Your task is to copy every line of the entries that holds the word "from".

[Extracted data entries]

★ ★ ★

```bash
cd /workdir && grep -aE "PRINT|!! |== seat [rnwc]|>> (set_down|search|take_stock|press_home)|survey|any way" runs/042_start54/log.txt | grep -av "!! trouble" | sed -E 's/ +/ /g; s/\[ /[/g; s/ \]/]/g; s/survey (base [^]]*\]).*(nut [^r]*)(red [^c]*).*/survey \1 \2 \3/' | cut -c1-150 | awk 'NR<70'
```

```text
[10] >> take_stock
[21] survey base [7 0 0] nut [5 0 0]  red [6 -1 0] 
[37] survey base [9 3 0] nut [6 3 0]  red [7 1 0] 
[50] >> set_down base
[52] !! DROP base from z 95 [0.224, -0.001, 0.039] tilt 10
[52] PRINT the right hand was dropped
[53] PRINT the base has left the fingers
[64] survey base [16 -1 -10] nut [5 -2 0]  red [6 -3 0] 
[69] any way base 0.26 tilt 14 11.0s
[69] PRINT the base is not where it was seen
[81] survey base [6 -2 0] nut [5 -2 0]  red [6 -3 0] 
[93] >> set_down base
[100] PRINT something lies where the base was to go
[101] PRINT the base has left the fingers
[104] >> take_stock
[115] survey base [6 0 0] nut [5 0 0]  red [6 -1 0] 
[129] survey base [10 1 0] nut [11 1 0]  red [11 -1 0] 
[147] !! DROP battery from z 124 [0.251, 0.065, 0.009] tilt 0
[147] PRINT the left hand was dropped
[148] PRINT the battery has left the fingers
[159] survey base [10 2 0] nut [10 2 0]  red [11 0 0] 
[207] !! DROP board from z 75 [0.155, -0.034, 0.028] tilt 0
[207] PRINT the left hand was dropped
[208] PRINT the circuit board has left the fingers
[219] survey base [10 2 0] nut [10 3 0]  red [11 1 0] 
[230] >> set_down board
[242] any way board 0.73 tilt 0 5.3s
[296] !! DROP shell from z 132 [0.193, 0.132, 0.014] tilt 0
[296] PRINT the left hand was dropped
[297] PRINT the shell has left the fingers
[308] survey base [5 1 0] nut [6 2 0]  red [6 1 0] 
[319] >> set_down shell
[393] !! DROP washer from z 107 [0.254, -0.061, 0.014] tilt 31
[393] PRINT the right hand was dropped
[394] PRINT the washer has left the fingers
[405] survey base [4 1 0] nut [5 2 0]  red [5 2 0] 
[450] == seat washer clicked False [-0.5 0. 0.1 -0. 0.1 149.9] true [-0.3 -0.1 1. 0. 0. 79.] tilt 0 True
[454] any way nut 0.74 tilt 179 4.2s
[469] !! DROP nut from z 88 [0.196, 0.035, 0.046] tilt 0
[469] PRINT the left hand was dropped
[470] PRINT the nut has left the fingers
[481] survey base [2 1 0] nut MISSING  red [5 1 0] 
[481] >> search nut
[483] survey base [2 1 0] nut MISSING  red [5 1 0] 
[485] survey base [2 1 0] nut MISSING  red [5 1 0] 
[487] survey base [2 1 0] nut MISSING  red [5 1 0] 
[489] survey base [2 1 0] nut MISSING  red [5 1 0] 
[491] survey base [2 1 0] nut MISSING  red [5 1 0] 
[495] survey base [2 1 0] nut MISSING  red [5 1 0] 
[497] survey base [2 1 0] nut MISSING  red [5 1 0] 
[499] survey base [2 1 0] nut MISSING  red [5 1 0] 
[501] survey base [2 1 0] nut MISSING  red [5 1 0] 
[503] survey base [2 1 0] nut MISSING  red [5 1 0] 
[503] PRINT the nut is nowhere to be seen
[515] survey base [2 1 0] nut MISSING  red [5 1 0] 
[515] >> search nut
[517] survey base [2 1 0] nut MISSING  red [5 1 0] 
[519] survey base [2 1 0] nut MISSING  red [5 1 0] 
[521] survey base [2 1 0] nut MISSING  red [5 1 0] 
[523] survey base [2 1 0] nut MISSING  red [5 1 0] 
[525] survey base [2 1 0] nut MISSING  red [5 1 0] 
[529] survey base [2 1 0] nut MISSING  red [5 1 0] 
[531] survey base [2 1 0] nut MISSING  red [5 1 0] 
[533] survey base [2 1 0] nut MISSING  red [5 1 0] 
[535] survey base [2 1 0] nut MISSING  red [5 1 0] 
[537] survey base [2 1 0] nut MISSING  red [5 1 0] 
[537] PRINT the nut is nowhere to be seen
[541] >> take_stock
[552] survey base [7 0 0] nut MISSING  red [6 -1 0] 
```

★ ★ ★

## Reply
[52] !! DROP base from z 95 [0.224, -0.001, 0.039] tilt 10
[147] !! DROP battery from z 124 [0.251, 0.065, 0.009] tilt 0
[207] !! DROP board from z 75 [0.155, -0.034, 0.028] tilt 0
[296] !! DROP shell from z 132 [0.193, 0.132, 0.014] tilt 0
[393] !! DROP washer from z 107 [0.254, -0.061, 0.014] tilt 31
[469] !! DROP nut from z 88 [0.196, 0.035, 0.046] tilt 0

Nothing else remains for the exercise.